All’improvviso, la scena cambia: quando Angelo tira fuori un preservativo per un rapporto protetto, lei lo insulta e corre sul balcone a fumare. Poi l’inattesa escalation: “Si rivolgeva a me con toni molto aggressivi, riferendomi di aver chiamato un amico di nome Ale, da lei descritto come il suo “protettore”. Dice di averlo chiamato perché si è spaventata e perché usando l’antenna le avrei lasciato un segno sull’addome (un arrossamento di circa 10 centimetri su un fianco, ndr)”. Quella sera, l’uomo vede parcheggiata sotto casa un’auto con due uomini a bordo: “Stai tranquillo, siamo brave persone”. La trentaquattrenne rincara la dose: “Sono la donna della morte, sono in grado di farti espiantare gli organi e di vendere il tuo cuore”, le frasi intimidatorie prima di sniffare cocaina in diverse stanze (“Come se volesse lasciare tracce per incastrarmi”).
La prima richiesta di denaro
La prima richiesta di denaro è pari a 20mila euro: “Altrimenti ti denuncio”. Angelo chiede prestiti agli amici fidati e riesce a racimolare la somma. Non basta. Roberta ne vuole altri e usa come tramite un uomo, che telefona con insistenza per mettere pressione. Esasperato, il ricattato effettua un ulteriore bonifico immediato da duemila euro con causale “vacanze”. Finita? Nient’affatto. La trentaquattrenne ne vuole ancora 50mila “per chiudere la storia”: “Mi hai traumatizzata e mi sto facendo seguire da uno specialista”. A quel punto, Angelo decide di denunciare tutto ai carabinieri.

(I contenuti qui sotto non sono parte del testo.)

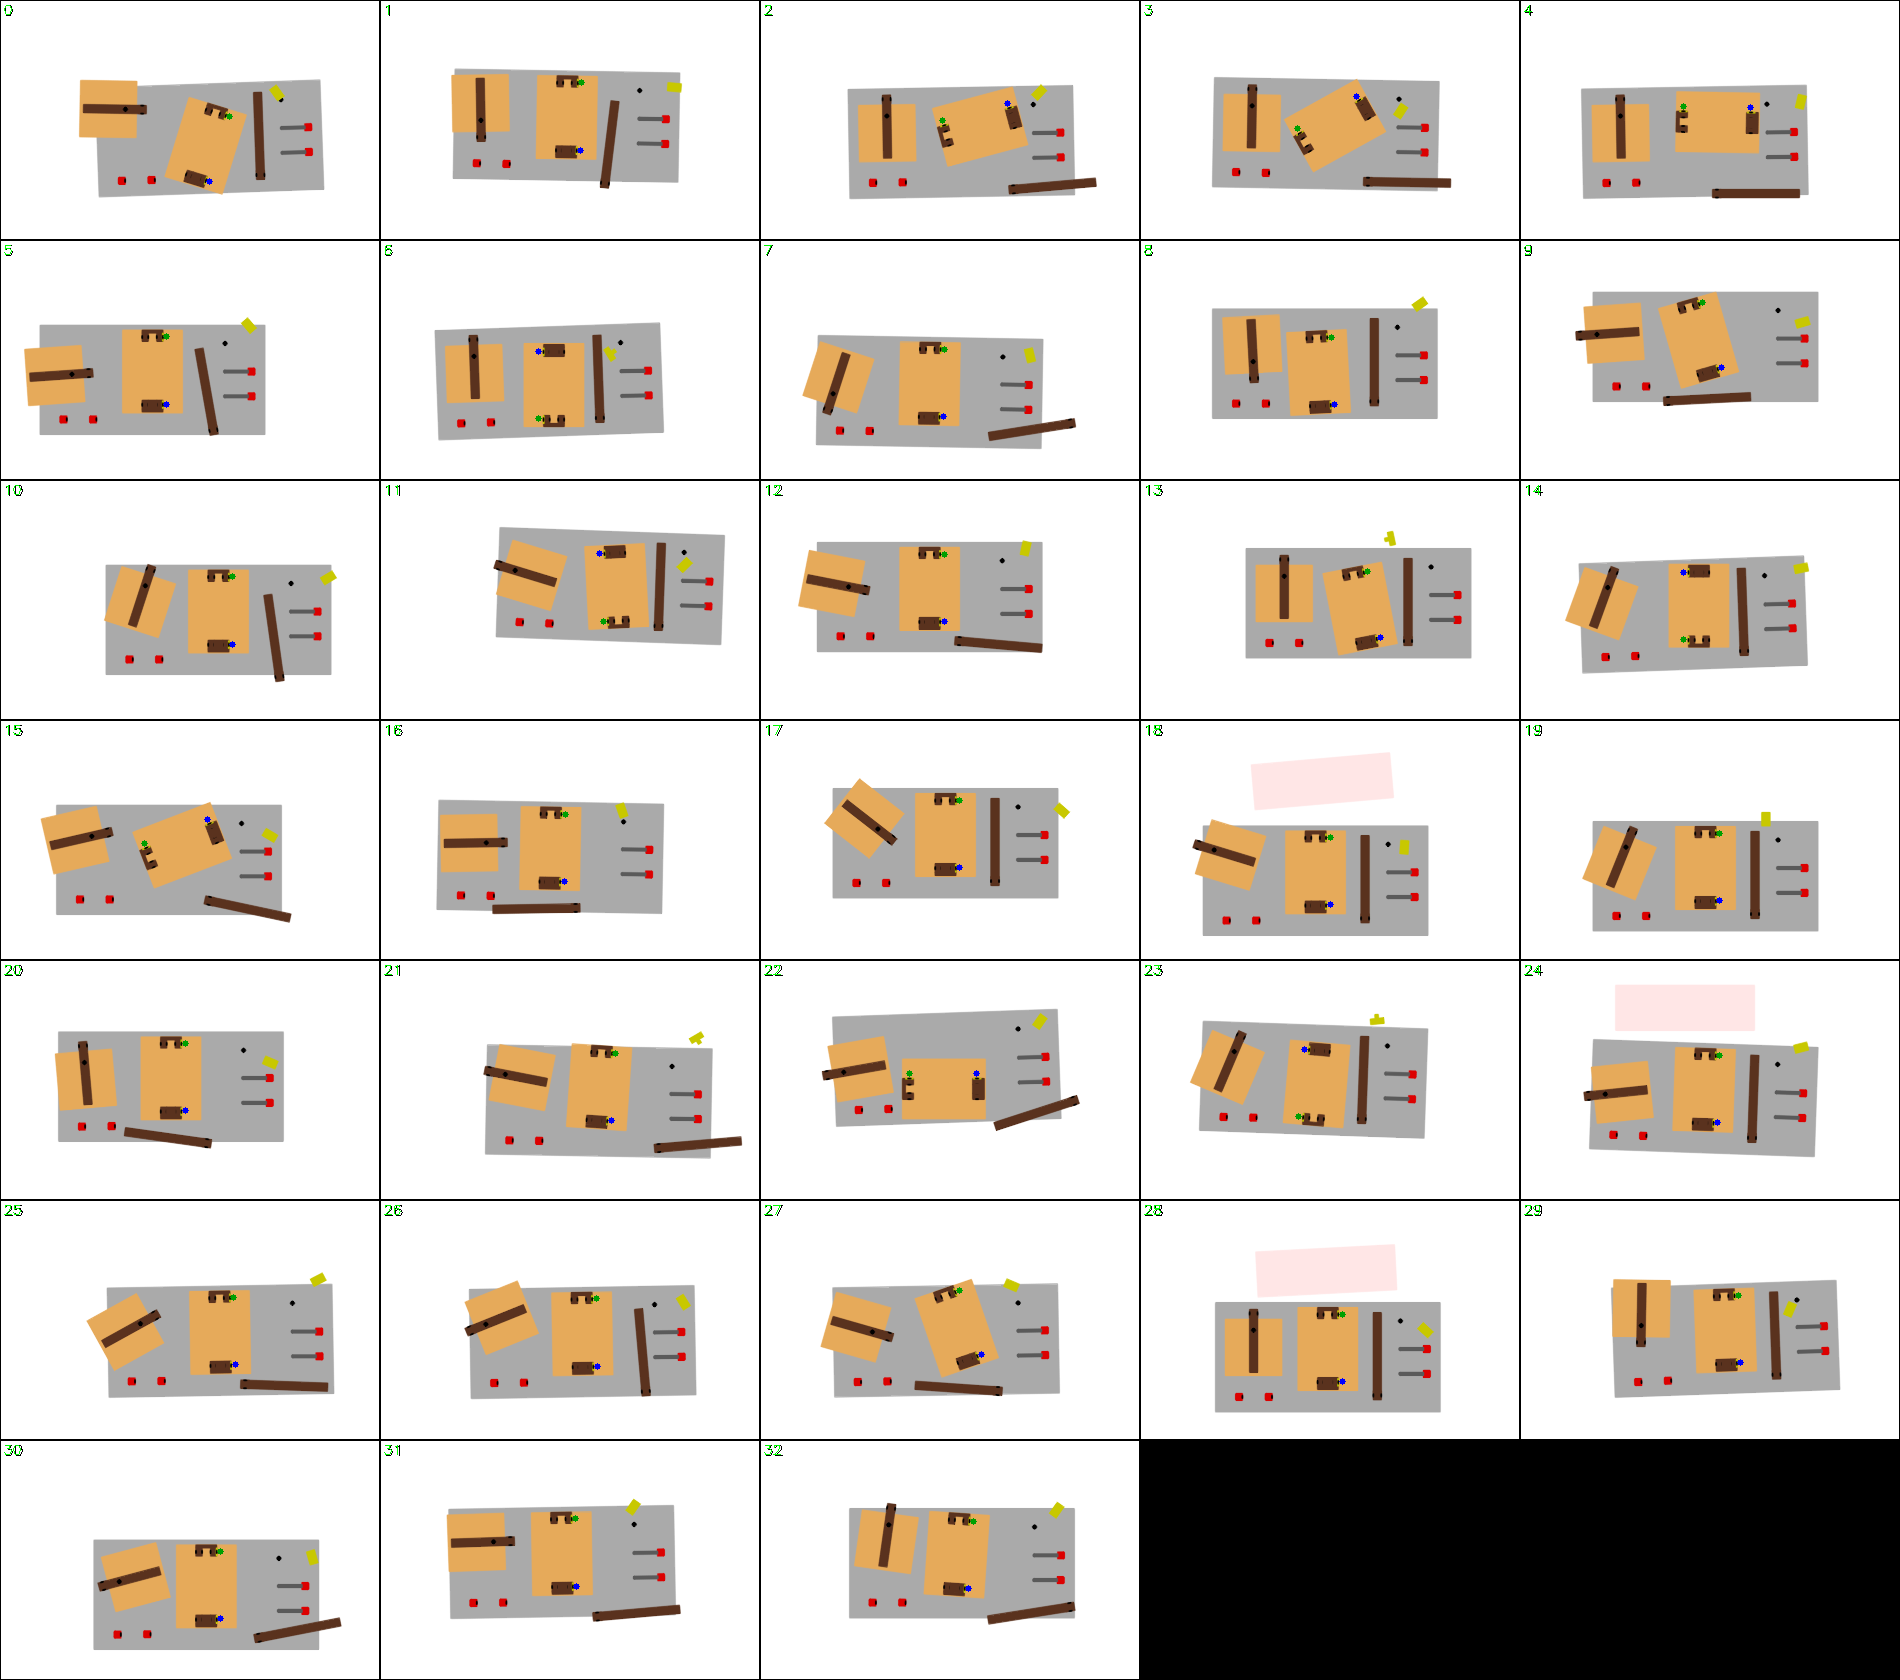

Che il 27 gennaio organizzano una consegna controllata di duemila euro in un bar: all’appuntamento si presenta un giovane marocchino, bloccato in flagrante.

Preso dalla disperazione l’uomo ha iniziato chiedere denaro in prestito ad amici e parenti
“Mi ha chiesto lei di venire”, confessa lui, a sua volta raggirato con la storia del fidanzato violento e dei danni morali da 8mila euro. Per il giudice, “le modalità utilizzate” dalla donna “appaiono frutto di un’attività ben rodata e probabilmente non occasionale: è dunque probabile che possa replicare lo stesso schema anche con altre ignare vittime”.